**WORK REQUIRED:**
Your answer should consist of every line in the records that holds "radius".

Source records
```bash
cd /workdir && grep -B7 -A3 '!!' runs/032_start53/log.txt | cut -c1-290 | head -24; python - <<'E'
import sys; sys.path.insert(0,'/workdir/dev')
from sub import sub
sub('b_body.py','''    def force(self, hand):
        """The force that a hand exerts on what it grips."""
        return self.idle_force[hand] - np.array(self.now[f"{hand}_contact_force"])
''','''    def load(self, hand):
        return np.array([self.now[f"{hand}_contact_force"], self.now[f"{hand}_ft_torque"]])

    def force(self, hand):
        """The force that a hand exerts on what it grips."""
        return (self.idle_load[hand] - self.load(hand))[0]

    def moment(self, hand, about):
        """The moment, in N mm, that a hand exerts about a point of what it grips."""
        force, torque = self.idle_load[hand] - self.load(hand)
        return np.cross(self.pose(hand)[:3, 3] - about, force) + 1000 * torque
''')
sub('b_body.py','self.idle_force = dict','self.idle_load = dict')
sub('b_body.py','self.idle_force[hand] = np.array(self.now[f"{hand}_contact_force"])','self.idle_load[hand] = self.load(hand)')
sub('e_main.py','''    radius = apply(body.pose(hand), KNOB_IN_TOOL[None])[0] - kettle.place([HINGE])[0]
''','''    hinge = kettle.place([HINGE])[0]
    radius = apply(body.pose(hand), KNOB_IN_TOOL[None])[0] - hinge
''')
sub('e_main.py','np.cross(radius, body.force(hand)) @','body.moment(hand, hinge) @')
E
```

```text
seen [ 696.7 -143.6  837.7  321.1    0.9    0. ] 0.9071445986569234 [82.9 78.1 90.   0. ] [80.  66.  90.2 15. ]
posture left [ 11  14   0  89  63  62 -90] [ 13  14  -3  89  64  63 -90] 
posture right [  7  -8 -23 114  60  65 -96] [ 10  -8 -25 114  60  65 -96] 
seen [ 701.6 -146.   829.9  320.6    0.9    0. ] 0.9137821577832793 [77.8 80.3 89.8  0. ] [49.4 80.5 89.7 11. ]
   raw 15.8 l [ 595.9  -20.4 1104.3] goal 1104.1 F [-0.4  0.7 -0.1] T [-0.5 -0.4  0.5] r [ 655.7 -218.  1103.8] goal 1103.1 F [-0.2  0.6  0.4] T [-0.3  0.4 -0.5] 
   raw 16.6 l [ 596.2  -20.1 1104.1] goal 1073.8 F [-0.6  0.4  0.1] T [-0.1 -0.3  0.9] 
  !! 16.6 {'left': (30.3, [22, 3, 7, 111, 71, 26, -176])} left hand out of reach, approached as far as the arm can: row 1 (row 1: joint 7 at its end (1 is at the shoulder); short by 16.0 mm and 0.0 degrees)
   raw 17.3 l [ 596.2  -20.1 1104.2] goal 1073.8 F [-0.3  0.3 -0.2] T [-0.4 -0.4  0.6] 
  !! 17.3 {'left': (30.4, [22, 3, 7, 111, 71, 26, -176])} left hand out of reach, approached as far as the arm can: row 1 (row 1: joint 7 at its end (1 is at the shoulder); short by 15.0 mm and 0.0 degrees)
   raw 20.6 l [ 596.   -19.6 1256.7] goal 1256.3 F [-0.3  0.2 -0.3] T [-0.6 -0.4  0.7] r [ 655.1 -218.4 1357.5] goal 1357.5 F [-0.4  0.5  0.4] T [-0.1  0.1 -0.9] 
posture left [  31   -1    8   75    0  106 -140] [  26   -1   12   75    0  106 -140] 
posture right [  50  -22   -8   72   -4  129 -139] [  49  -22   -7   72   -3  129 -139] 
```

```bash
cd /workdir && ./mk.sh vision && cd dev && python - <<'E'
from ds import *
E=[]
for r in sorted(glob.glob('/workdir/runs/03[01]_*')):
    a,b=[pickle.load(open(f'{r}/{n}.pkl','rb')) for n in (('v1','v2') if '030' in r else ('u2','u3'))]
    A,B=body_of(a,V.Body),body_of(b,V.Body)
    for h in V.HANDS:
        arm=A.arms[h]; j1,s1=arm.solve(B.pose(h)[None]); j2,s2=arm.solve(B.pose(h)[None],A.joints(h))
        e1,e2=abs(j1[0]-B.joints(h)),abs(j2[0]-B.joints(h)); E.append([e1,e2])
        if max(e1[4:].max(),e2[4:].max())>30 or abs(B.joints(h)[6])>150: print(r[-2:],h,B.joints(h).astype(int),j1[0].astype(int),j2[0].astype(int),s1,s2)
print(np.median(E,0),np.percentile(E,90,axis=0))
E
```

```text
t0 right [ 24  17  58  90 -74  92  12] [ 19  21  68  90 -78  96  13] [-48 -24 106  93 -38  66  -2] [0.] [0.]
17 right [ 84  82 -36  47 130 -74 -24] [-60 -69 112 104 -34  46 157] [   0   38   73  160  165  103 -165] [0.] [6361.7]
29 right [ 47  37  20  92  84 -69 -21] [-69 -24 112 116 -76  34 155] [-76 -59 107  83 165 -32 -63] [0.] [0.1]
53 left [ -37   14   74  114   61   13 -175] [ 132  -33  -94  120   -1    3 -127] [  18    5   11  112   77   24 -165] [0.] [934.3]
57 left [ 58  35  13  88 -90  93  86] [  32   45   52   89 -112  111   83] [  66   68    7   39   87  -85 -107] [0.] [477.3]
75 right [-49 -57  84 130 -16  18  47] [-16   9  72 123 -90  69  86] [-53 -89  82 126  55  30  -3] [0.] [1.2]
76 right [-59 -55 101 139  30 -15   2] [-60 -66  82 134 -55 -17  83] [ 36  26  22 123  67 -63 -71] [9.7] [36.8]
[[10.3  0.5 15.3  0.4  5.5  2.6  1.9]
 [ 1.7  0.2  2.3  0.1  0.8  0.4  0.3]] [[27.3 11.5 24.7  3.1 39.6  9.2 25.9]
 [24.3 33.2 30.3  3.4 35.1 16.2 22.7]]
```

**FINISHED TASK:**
sub('e_main.py','''    radius = apply(body.pose(hand), KNOB_IN_TOOL[None])[0] - kettle.place([HINGE])[0]
    radius = apply(body.pose(hand), KNOB_IN_TOOL[None])[0] - hinge
sub('e_main.py','np.cross(radius, body.force(hand)) @','body.moment(hand, hinge) @')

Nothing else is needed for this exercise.